Прощания Рейкхеллов никогда не отличались длительностью. Каждый в семье испытывал особое почтение к морю и морской стихии, поэтому Джонатан, прощаясь с отцом, передал ему свое новое последнее завещание. В нем он предусмотрительно оговаривал, что в случае его смерти или гибели на море, Лайцзе-лу становится официальным опекуном Джулиана вплоть до его совершеннолетия.
— Передай Чжао, я приготовлю его любимую утку по-кантонски с соусом из омара, если он приедет сюда, — сказала Сара.
Джулиан, обняв отца, сказал:
— Когда я подрасту, поплыву с тобой. Буду первым помощником.
— Станешь, если сумеешь заслужить это место, — ответил Джонатан. — Начнешь как юнга, затем во время школьных каникул будешь стажером. Таков путь, которым идут все Рейкхеллы.
Видя, что мальчик внимательно слушает его, Джонатан продолжил:
— Так начинал я, сын. Ты должен изучить море, знать, как ходить в любую погоду. Научиться разбираться и понимать людей, становясь мужчиной, и только после этого ты сможешь командовать другими.
Маленький мальчик торжественно кивнул, не до конца понимая сказанное, но чувствуя, что отец говорит ему что-то очень важное.
Джонатан и Лайцзе-лу застыли в полном объятии.
— Я сделаю все, что в моих силах, чтобы увезти твоего отца, привести его сюда вместе с собой.
— Знаю, — ответила Лайцзе-лу, крепко прижимаясь к нему.
— Береги себя, — сказал он. — Я попросил Сару и отца вмешаться, если ты будешь слишком много заниматься делами.
Она подумала не догадывается ли он, что у нее будет ребенок.

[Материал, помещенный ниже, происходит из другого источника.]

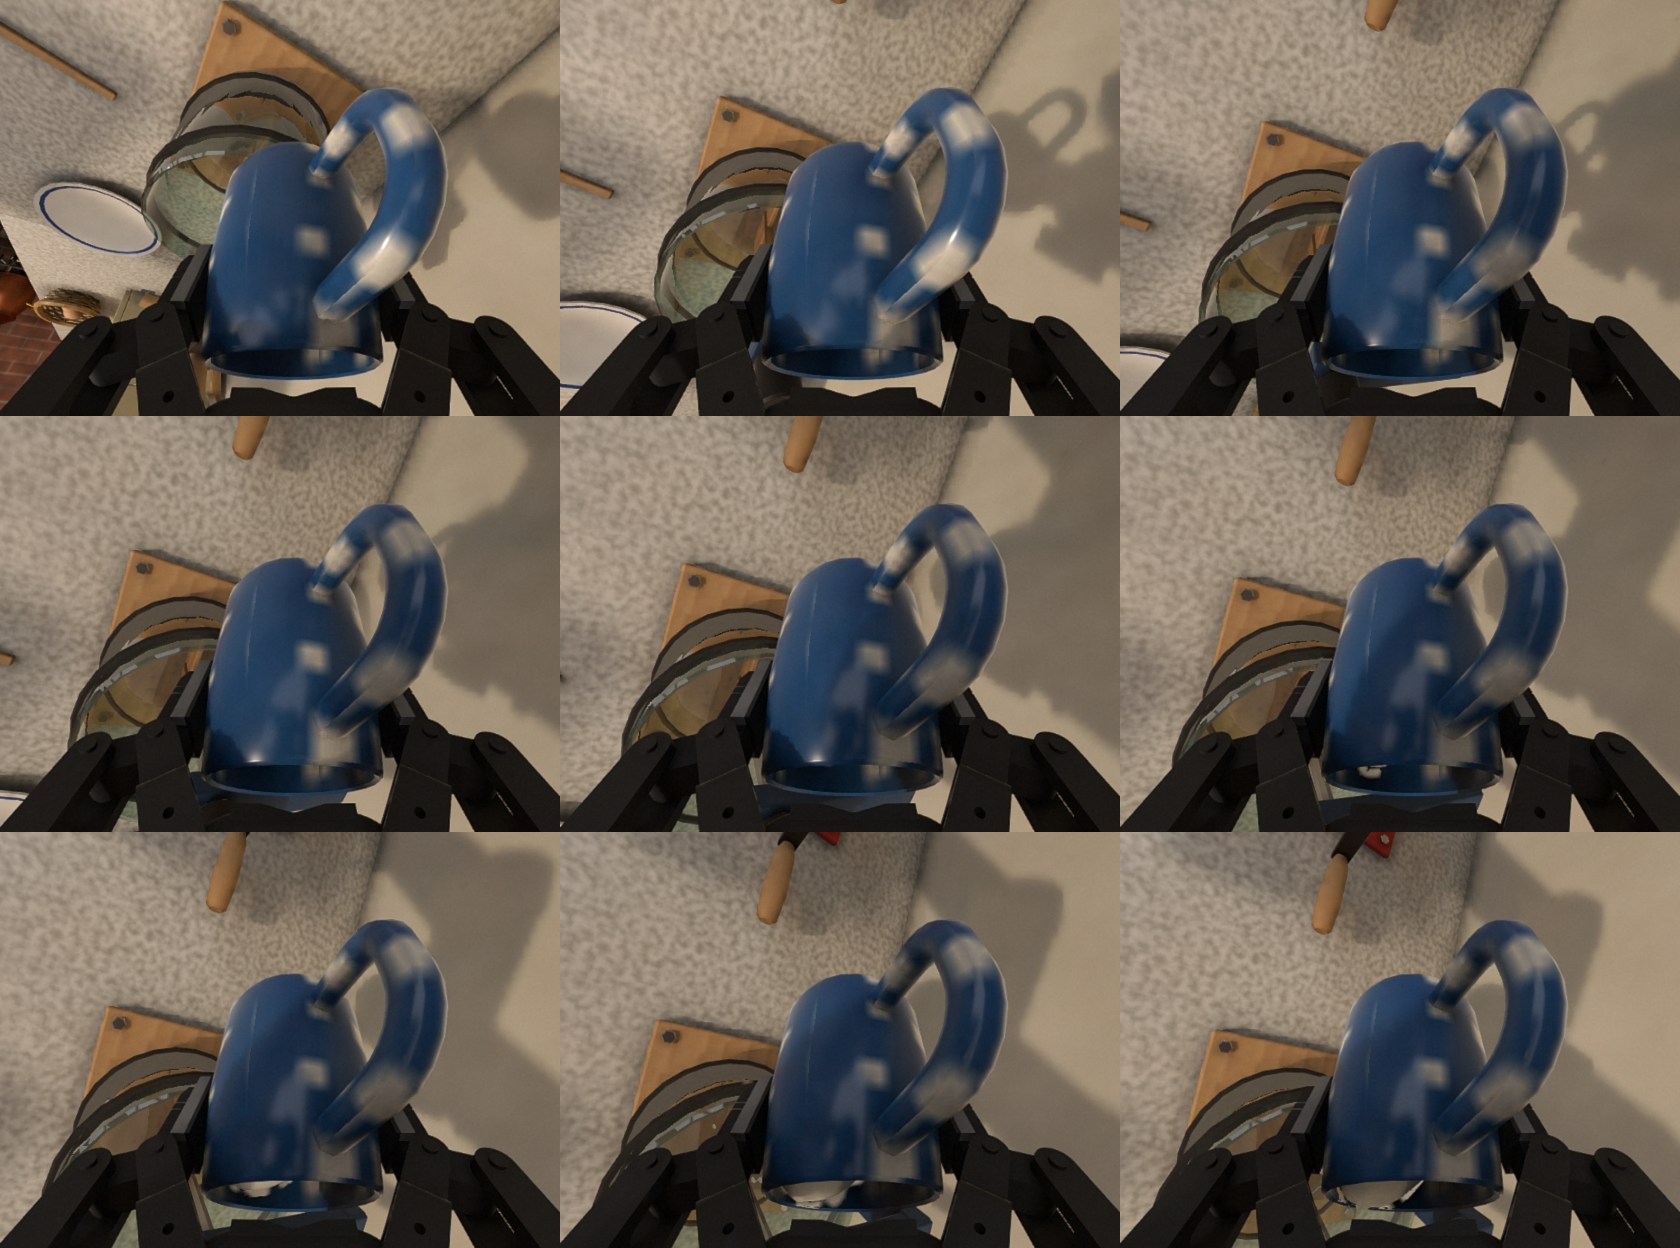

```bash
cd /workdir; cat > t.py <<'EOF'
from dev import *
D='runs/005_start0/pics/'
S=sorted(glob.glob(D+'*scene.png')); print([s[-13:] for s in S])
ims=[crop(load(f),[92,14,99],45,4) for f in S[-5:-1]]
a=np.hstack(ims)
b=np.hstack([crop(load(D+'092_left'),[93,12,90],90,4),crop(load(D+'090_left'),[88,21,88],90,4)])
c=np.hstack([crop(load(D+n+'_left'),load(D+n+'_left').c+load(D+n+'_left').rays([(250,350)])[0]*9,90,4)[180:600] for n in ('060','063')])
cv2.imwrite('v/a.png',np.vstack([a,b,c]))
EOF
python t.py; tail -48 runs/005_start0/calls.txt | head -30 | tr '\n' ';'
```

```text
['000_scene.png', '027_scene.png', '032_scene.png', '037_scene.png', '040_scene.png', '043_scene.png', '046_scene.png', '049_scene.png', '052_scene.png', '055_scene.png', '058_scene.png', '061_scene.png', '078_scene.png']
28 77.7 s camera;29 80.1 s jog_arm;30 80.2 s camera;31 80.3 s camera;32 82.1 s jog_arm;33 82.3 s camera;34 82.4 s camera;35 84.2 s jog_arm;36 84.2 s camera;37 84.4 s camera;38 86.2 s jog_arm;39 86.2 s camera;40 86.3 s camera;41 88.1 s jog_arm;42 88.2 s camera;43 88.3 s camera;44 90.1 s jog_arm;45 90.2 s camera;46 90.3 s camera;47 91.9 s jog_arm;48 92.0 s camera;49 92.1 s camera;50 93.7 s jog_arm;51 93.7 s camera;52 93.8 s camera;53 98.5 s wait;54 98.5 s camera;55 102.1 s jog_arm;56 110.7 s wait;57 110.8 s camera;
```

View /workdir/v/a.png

Их поцелуй был долгим и горьковато-сладким. Когда они выпустили друг друга из объятий, Лайцзе-лу прошептала:
— Да хранит тебя Бог.
Так она дала ему знать, что приняла его веру.
Джонатан поднялся на борт, и через несколько мгновений корабль медленно отошел от причала и набирая скорость, направился в сине-зеленые волны моря.
Император Даогуан был слишком мудр, чтобы слушать конфиденциальные сообщения военных советников в присутствии всего двора. Аристократы, члены его персональной свиты, евнухи наверняка станут обсуждать каждое услышанное слово, даже наиболее умные из его наложниц начнут перешептываться друг с другом, в том числе в присутствии слуг.
Поэтому он резко прервал аудиенцию, удалившись в небольшую Хризантемовую комнату, построенную его отцом. Стены и потолок из желтого мрамора были вырезаны таким образом, что создавалось впечатление, будто сидевшие в комнате находились внутри раскрывающегося цветка хризантемы. Здесь император устроился на вырезанном из камня троне, напоминавшем раскрытую пасть дракона, поверх которой для удобства были положены украшенные вышивкой шелковые подушки. Ниже перед ним сидели два генерала, командовавшие императорской армией, два адмирала, командовавшие императорским флотом, массивный, чрезмерно толстый главный евнух и императорский камергер. Камергер Тунг-Со в этой же должности служил отцу императора и занимал в императорском доме особое доверительное положение.
Только он знал, что огромная трехстворчатая ширма из толстого шелка, установленная в конце комнаты, стояла не для украшения. За ней, устроившись в кресле на трех ножках, скрывалась принцесса Ань Мень. Сановники были бы шокированы присутствием женщины на этой встрече, поэтому император, хотевший, чтобы она сама все услышала, весьма просто решил эту проблему, скрыв ее ширмой.